Dans le passage de Luc, Jésus projette la lumière de la Parole sur le parcours obscurci de ses deux compagnons. Le Saint Père a vraiment raison d’attirer notre attention sur l’importance de la connaissance de l’Écriture en lien avec la vie du chrétien, « et plus encore pour l’annonce du Christ et de son Évangile. » En effet, la Parole illumine le parcours du missionnaire et alimente sa proclamation. Lorsqu’elle est absente, le missionnaire marche dans le noir et court le risque de transmettre ses propres idées et projets. Sans elle, le cœur du missionnaire se refroidit ; avec quoi « pourra-t-il jamais faire brûler celui des autres ».
L’Eucharistie, « source et sommet de la mission »
La Parole a brûlé le cœur des disciples. Elle les a amenés aussi à le reconnaître… lors de la fraction du pain. Luc raconte que Jésus était à table avec ses deux compagnons. « Il prit le pain, dit la bénédiction, puis le rompit et le leur donna. » Il ajoute que « Leurs yeux s’ouvrirent et ils le reconnurent...mais il avait disparu de devant eux » (Luc 24, 30-31).
La bénédiction et la fraction sont deux gestes eucharistiques et qui, pour le cas de nos deux compagnons les conduisent à la reconnaissance du mystérieux compagnon.
Ils se mirent aussitôt en route ; ils s’en retournèrent à la ville d’où ils étaient partis. Certainement pour confirmer aux « Onze et leurs compagnons », d’une part, la résurrection du Seigneur et son apparition à Simon et, d’autre part, le fait de l’avoir reconnu à la fraction du pain (cf. Luc 24, 33-35). Comme nous le voyons, comme le dit bien le Saint Père, « Jésus dans l’Eucharistie est le sommet et la source de la mission». Nous aussi, c’est dans l’Eucharistie que nous puisons effectivement la force et l’ardeur pour la mission. En outre, comme Jésus et en Lui, brulants du feu de l’Esprit Saint, rompons le pain et devenons des pains rompus pour nos frères et sœurs.

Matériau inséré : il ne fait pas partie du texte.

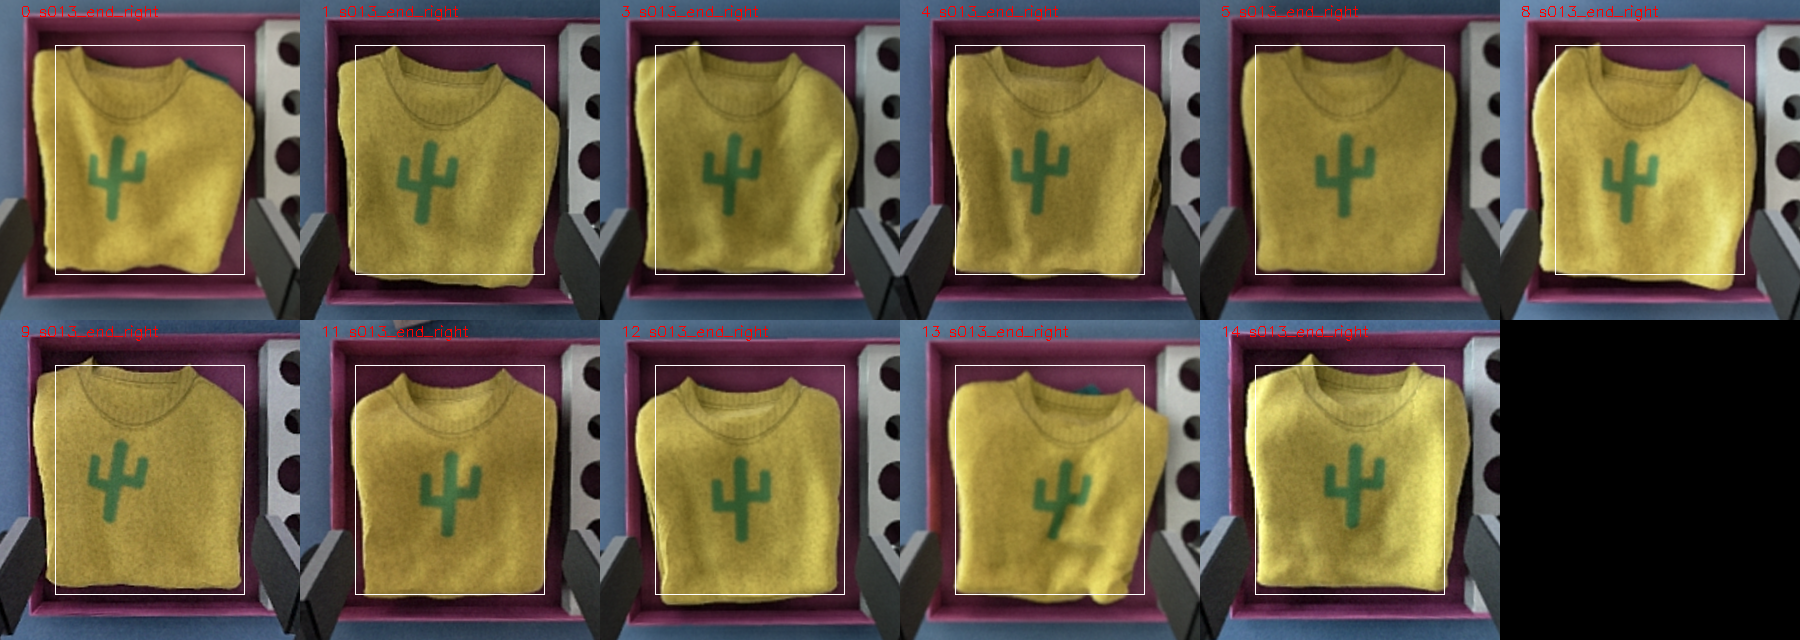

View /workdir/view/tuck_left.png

Ressourçons-nous dans l’Eucharistie ; prolongeons-la dans l’adoration, pas seulement communautaire mais aussi personnelle. Restons en sa présence, en silence, l’écoutant pour cultiver la communion avec le Seigneur. Aussi pourrons-nous devenir des disciples missionnaires mystiques en action.
Témoigner de Jésus-Christ
Les disciples d’Emmaüs repartent enfin de cette rencontre inattendue « les pieds en marche, avec la joie de raconter le Christ ressuscité ». La joie qui naît de la rencontre avec le Ressuscité dans les Écritures et dans l’Eucharistie, nous pousse à témoigner de Lui avec force, même dans les situations les plus difficiles et les moments les plus sombres.

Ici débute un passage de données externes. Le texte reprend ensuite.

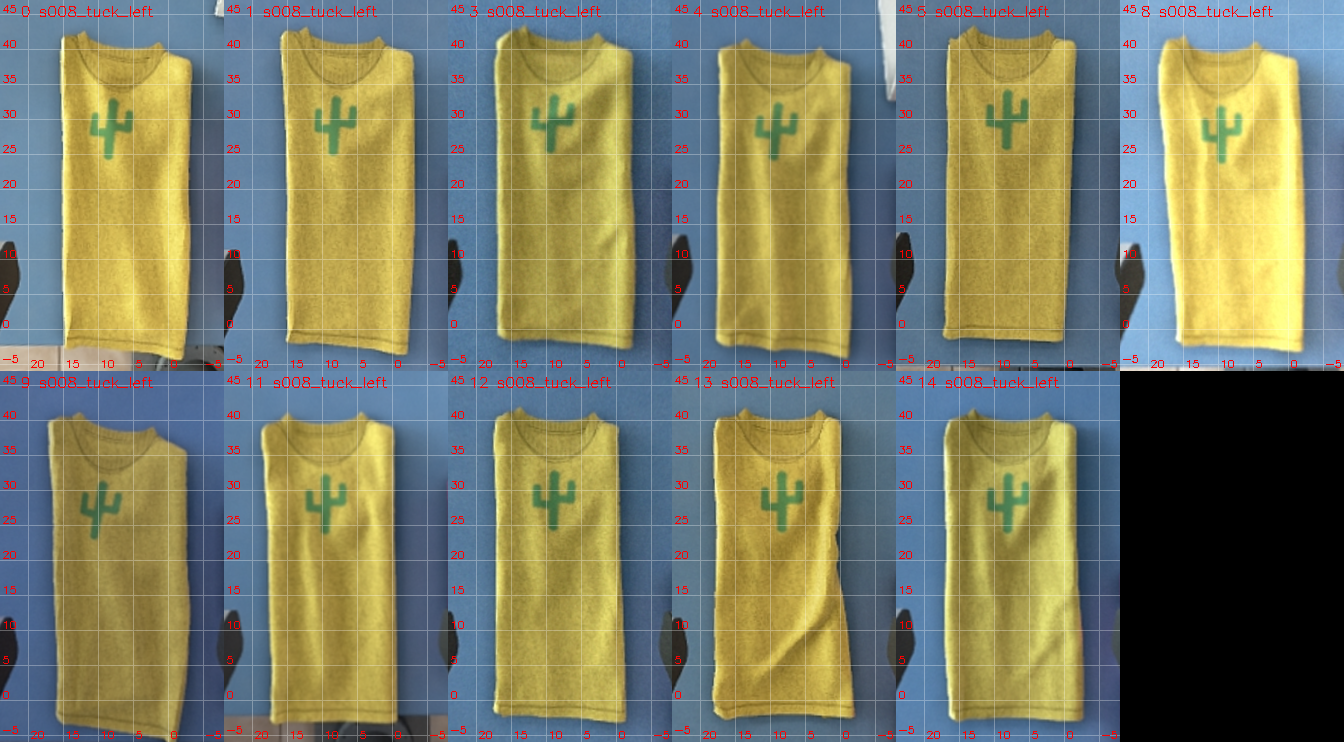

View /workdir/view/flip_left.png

Le Saint-Père termine son message en souhaitant que notre témoignage missionnaire soit « un joyeux récit du Christ Seigneur, de sa vie, de sa passion, de sa mort et de sa résurrection, des merveilles que son amour a accomplies dans notre vie ».

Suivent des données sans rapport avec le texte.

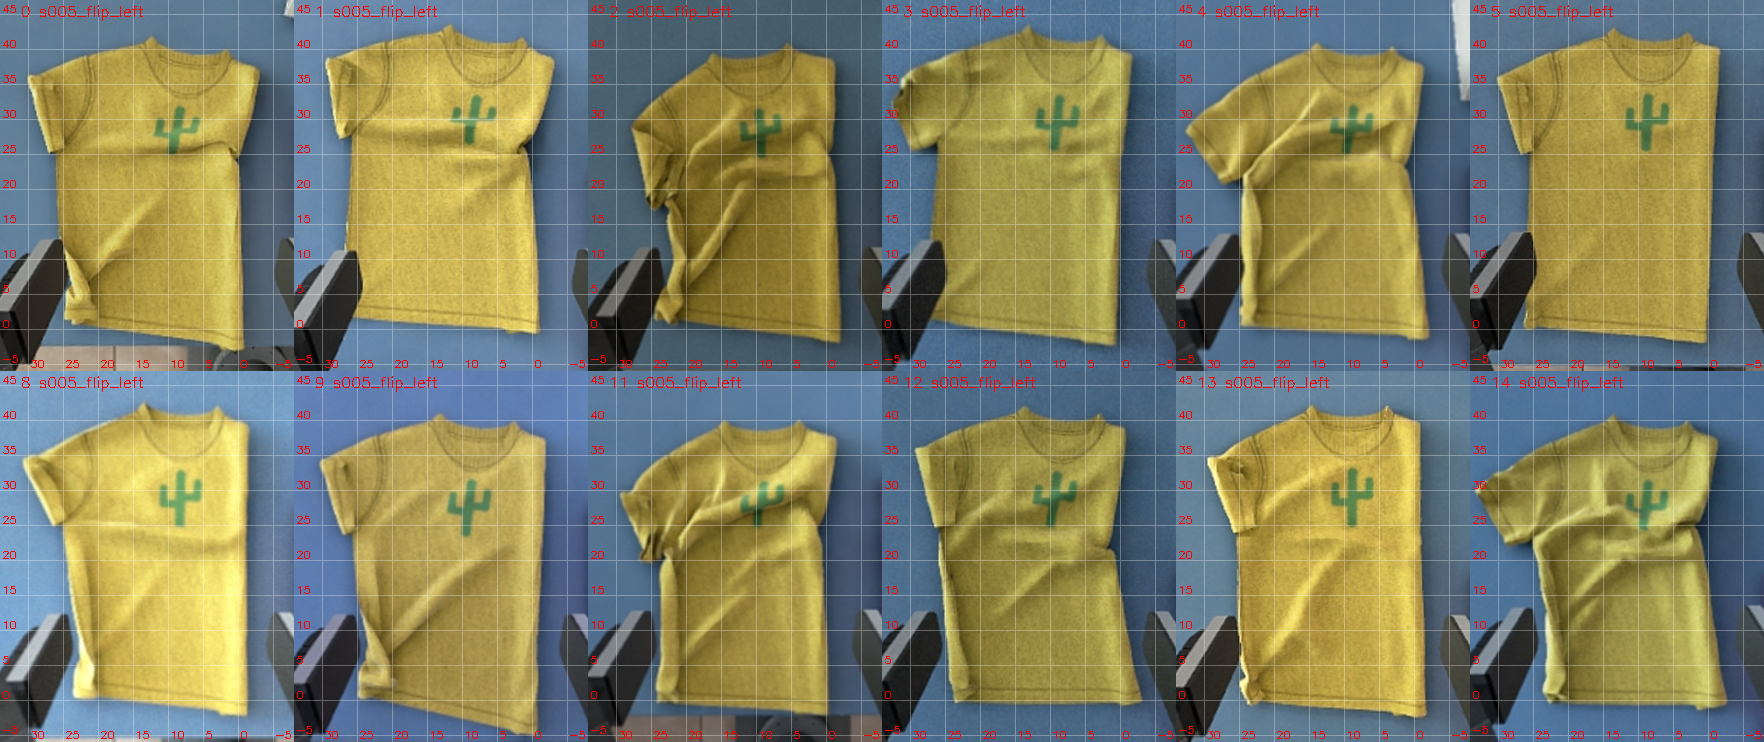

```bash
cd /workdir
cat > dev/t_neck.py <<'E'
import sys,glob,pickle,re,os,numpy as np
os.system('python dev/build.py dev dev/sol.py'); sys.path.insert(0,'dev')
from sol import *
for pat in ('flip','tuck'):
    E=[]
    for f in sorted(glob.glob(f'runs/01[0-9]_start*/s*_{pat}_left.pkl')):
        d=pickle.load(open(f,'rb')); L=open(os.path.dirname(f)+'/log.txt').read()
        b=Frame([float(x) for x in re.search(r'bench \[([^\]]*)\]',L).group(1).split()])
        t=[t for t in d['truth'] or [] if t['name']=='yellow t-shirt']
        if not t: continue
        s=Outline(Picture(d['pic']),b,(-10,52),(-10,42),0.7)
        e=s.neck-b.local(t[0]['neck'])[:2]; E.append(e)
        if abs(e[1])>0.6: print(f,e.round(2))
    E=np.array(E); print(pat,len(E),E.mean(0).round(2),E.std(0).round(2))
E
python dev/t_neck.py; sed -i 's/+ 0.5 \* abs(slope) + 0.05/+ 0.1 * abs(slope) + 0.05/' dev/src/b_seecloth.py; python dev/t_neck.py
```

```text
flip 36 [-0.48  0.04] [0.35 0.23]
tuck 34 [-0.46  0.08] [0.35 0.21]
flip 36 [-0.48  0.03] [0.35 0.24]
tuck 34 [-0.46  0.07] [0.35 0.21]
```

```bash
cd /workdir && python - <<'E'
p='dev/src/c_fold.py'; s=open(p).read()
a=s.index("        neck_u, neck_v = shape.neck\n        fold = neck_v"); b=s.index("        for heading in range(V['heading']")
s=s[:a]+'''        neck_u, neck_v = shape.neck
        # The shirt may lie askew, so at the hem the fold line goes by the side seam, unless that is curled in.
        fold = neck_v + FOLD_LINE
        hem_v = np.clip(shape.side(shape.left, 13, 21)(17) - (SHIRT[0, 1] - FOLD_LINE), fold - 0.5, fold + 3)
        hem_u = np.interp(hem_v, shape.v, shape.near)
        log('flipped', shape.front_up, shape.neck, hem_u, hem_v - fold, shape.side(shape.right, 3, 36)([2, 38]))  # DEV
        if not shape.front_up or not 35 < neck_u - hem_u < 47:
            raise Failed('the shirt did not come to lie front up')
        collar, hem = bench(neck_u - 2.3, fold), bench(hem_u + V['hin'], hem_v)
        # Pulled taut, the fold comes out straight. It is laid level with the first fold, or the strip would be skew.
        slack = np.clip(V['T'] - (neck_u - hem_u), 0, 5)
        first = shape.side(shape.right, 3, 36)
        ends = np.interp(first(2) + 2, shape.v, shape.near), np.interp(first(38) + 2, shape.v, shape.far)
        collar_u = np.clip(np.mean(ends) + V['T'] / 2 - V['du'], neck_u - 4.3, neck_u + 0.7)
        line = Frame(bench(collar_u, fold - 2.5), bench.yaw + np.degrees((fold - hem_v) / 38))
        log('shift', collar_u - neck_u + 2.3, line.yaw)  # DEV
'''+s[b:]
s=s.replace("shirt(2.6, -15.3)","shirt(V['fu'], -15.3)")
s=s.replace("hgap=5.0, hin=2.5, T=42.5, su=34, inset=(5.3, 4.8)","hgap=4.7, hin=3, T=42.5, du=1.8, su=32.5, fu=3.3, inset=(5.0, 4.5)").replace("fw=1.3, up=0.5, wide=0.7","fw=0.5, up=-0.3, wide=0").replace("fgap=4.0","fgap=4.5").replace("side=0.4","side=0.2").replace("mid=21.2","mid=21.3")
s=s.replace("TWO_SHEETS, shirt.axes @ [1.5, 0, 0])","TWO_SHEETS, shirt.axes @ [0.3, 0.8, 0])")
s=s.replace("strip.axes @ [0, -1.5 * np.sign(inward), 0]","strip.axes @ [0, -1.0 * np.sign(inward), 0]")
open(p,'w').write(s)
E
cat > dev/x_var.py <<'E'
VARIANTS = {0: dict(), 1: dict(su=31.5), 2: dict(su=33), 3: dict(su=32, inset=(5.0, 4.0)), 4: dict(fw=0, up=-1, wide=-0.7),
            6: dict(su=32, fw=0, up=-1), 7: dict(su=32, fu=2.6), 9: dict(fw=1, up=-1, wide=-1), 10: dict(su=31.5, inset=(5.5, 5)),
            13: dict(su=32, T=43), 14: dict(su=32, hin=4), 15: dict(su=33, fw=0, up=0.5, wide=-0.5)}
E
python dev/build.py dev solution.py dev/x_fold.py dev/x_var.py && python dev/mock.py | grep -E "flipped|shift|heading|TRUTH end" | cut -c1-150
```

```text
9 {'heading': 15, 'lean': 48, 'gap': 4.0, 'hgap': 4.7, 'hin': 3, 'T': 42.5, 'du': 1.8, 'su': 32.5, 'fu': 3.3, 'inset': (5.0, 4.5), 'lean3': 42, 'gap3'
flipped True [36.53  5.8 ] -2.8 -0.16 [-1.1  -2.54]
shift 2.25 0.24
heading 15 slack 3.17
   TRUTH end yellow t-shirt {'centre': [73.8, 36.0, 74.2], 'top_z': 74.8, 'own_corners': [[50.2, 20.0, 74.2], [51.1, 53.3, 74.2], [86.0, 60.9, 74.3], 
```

Nous aussi, repartons de chaque eucharistie, comme de cette adoration, les cœurs tout brûlants, les yeux ouverts pour témoigner, ouvrir les yeux de nos frères et sœurs, les yeux de nos frères de la communauté que nous formons. Que le redépart soit synodal, qu’il soit une marche ensemble sur le parcours menant à la paix et le salut que le Ressuscité a tracé.